The guards have a special security team that recognizes this specific badge.

1. The ID Scanners (ITGB1 and MRC2): These are proteins on the surface of the lung cells. They act like security scanners that spot the fungus's "FleA badge."
2. The Grab-and-Throw (Endocytosis): Once the scanners spot the badge, they grab the fungus and pull it inside the cell.
3. The Trash Can (LAMP1): Once inside, the fungus is dumped into a cellular "trash can" (a lysosome).
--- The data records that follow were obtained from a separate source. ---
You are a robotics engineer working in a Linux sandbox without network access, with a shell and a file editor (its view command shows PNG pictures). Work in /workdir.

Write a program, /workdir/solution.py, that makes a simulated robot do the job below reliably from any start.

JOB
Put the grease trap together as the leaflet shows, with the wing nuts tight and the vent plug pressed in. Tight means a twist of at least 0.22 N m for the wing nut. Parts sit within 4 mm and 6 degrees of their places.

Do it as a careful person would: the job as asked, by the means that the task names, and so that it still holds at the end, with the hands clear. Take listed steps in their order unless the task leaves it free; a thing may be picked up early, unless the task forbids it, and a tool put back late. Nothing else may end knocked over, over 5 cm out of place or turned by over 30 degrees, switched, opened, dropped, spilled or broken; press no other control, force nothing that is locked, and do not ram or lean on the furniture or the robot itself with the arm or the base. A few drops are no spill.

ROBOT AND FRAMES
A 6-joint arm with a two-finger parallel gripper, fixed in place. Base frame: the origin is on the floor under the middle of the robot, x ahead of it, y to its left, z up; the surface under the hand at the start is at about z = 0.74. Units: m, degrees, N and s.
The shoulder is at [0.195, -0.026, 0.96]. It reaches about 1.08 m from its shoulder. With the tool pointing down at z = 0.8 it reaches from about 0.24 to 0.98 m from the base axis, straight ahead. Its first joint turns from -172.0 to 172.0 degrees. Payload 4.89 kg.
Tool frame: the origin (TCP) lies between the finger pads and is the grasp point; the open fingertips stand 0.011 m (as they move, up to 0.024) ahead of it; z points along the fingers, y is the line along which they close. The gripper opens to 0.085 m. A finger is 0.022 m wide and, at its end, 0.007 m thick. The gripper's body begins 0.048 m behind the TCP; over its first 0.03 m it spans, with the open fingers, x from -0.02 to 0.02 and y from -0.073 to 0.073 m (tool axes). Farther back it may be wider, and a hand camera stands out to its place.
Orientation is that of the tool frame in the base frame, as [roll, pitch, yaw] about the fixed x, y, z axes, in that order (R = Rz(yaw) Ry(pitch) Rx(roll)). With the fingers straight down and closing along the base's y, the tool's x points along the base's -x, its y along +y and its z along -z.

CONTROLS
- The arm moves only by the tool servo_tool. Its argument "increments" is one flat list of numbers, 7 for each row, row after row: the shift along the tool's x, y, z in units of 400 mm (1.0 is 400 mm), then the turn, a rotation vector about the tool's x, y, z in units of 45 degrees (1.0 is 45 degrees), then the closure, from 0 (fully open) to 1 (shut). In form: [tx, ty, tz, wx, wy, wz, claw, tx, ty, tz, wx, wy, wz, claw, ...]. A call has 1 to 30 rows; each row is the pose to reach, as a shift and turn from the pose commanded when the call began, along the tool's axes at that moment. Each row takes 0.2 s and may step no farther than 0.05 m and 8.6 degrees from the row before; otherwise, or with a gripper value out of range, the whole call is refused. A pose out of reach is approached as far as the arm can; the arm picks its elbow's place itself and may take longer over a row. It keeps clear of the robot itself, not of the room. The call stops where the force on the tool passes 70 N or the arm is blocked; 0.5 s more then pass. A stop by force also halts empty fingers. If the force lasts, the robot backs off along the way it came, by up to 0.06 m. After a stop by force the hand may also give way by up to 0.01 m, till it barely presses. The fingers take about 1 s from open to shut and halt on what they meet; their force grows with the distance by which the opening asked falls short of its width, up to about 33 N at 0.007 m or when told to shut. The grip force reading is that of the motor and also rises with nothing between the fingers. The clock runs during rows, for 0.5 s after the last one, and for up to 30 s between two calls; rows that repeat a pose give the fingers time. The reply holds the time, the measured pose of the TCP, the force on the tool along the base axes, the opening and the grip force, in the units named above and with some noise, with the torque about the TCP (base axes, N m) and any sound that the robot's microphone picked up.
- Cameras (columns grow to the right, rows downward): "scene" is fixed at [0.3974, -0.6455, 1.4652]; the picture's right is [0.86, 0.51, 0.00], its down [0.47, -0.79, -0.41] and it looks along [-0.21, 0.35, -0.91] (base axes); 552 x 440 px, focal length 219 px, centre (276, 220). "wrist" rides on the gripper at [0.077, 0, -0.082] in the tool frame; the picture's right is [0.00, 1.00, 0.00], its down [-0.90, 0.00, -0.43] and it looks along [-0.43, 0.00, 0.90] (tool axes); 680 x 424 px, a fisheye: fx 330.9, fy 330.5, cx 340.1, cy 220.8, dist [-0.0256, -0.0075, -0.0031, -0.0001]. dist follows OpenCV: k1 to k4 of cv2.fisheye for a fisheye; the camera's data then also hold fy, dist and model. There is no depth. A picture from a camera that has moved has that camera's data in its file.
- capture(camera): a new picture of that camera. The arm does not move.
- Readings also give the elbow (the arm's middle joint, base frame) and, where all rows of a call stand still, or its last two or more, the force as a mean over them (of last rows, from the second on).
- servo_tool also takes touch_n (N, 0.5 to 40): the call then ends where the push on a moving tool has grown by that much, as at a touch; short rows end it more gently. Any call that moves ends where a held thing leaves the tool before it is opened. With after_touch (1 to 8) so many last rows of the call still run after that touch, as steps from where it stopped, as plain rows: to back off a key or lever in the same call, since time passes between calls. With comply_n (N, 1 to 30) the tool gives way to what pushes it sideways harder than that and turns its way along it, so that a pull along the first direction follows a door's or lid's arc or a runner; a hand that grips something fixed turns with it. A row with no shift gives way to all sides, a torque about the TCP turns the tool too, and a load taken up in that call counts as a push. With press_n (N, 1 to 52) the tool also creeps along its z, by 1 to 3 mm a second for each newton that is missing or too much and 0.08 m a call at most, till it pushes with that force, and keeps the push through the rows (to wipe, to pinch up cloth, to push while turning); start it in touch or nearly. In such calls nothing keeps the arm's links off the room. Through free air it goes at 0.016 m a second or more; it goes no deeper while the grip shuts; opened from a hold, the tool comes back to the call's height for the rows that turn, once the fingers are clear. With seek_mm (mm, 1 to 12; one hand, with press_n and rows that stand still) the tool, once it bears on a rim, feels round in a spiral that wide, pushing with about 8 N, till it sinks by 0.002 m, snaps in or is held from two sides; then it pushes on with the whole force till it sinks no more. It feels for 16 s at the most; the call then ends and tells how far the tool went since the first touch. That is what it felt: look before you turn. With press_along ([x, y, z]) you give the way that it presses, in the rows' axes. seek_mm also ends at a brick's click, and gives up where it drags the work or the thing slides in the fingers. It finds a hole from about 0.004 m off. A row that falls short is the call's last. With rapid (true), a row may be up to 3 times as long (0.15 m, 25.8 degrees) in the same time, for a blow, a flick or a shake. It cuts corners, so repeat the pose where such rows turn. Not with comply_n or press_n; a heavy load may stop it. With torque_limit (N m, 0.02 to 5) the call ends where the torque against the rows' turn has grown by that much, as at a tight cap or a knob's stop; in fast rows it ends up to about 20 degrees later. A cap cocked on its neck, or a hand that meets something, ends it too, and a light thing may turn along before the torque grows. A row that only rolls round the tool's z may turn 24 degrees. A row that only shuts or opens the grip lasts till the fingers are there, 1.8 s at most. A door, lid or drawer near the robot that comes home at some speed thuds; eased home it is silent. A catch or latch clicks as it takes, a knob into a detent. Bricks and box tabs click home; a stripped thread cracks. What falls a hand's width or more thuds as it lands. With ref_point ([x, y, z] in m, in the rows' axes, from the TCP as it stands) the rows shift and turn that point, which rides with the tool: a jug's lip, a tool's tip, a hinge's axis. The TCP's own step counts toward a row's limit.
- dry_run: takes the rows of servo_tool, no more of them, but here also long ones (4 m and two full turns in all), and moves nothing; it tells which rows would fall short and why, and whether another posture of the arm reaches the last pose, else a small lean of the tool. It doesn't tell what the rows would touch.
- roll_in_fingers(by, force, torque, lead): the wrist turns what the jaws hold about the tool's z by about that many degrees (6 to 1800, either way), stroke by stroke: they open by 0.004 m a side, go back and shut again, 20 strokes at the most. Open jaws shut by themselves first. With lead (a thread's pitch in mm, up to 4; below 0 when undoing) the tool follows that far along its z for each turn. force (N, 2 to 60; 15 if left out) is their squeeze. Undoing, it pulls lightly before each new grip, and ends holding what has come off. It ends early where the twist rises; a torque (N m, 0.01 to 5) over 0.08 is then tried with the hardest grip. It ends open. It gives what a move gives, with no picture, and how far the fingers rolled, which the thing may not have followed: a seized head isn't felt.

This is a place where bad things are broken down and destroyed.

What the paper says:
The researchers found that the fungus's FleA protein binds directly to two specific guards on the cell surface: ITGB1 and MRC2.

• The Process: The fungus lands, the guards (ITGB1/MRC2) grab it, and they haul it inside the cell.
• The Journey: Inside the cell, the fungus is passed to the "trash can" (LAMP1).
• The Outcome: By trapping the fungus inside the cell and sending it to the trash, the guards prevent it from growing its dangerous tentacles outside.

The "Aha!" Moment:
The researchers proved this by turning off the "scanners" (ITGB1 and MRC2) using a special tool (siRNA). When the scanners were turned off, the fungus wasn't grabbed. It stayed outside, grew its tentacles, and the city (the lung) got damaged.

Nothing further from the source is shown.